While hospital M&A has slowed down during the pandemic, the benefits of partnership, including access to scale, have become increasingly clear. Recent transactions demonstrate the value that hospital leaders gain when they approach M&A with an eye toward the commitments they wish to secure for their organization and the communities they serve.

Consider the proposed deal between New Jersey not-for-profit systems CentraState Healthcare System and Atlantic Health System, a deal that is taking place even amid the pandemic. Earlier this year, about a month before the coronavirus emerged in the United States, these systems announced a clinical affiliation that will accelerate growth of CentraState’s neurosciences and oncology programs. Now, as Atlantic Health takes its strategic partnership with CentraState to the next level through a co-membership model, the letter of intent outlines the benefits CentraState will receive under the deal, such as:

  • Shared governance. Under the proposed deal, while Atlantic Health will become the majority corporate member of CentraState, both systems will hold seats on the CentraState governing board, and each will have specific rights and responsibilities.
  • Commitment to strengthen clinical services. The proposed deal includes a five-year plan for capital commitments that will strengthen CentraState’s clinical services, physician network and infrastructure

This balanced approach to hospital M&A is an example of where the industry was headed prior to the pandemic. It’s also a reminder to not-for-profit hospitals and health systems that such arrangements are still possible, even during COVID-19.

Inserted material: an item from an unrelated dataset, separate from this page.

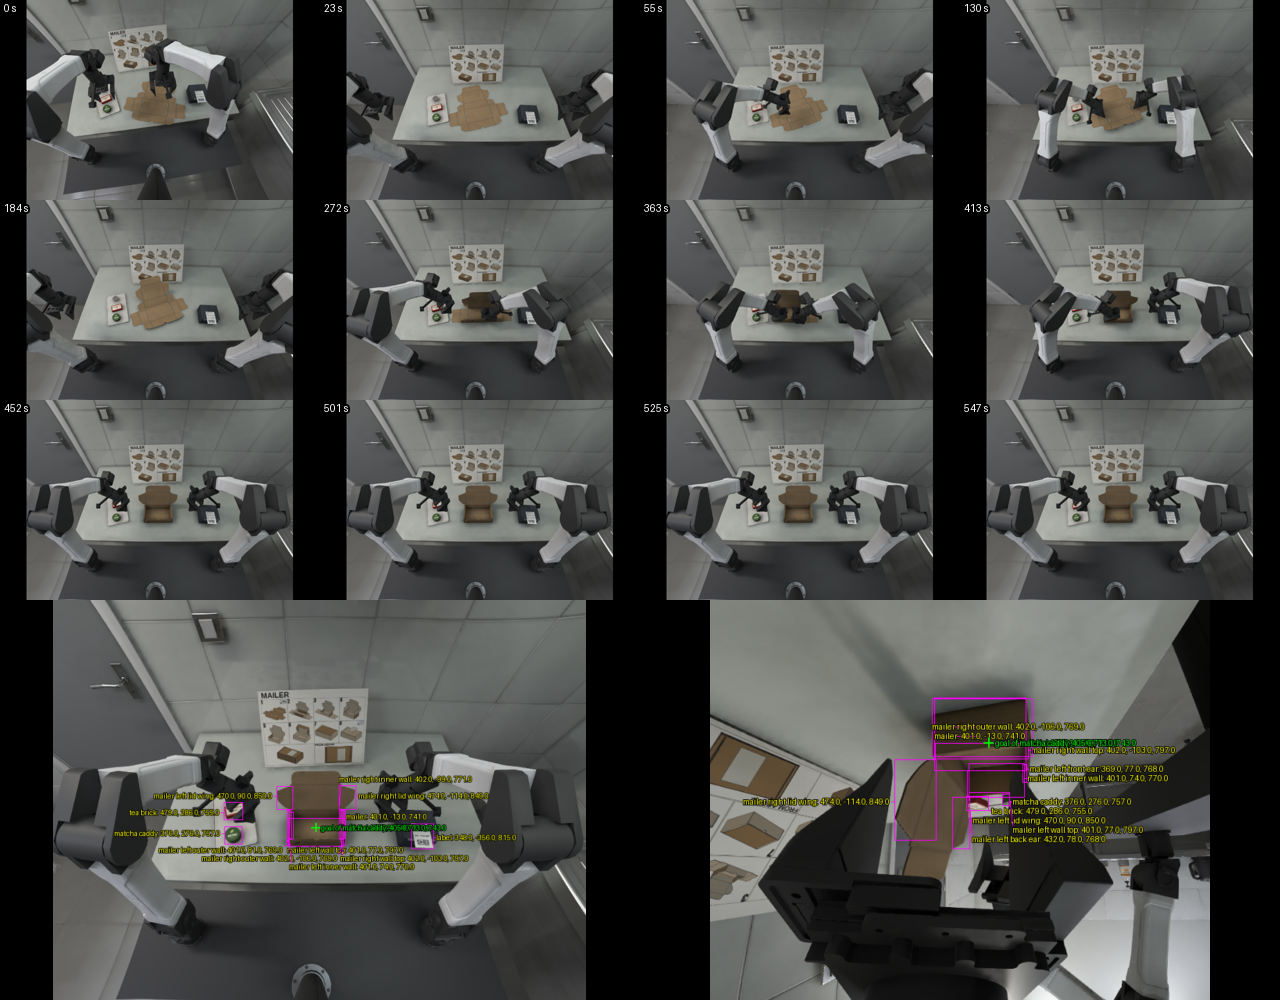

“People are used to seeing just pure mergers where a large system acquires a smaller system. And that’s not what this is,” Atlantic Health System President and CEO Brian Gragnolati told HealthLeaders about the arrangement. “This is a new way of figuring out how to work with great healthcare organizations in a way that allows them to continue to stay laser-focused on the communities that they’re serving, but get the necessary support through this relationship, so that they can do an even better job than they’re already doing.”

What to Consider

As the dust settles from COVID-19, hospital leaders who anticipate that M&A will be part of their organization’s future can take steps toward a more balanced approach by keeping the following in mind.

Initiate discussions around capital commitment and shared governance early. This sets expectations for both sides from the start and ensures that leaders for both organizations are clear on priorities before a letter of intent is signed.

Determine your must-haves before discussions start. For example, if capital or service-expansion commitments are a priority for your organization, which commitments rank highest in priority? Which ones are nice-to-haves that your organization would be willing to give up to secure your highest-priority commitments?

Consider whether the organizations’ missions and cultures support a balanced approach. Taking a strategic approach to hospital M&A means assessing whether your organizations are culturally compatible. That’s especially true if your hospital seeks a balanced approach to M&A. Determine where cultural differences exist, and don’t shy away from discussions around how to overcome them.

In the case of CentraState and Atlantic Health, shared mission and values were crucial to pursuing a balanced approach to M&A. “Our organizations align in mutually beneficial ways, with the constant focus on a common culture of commitment to our patients, physicians and employees,” CentraState CEO John Gribbin told a local news outlet.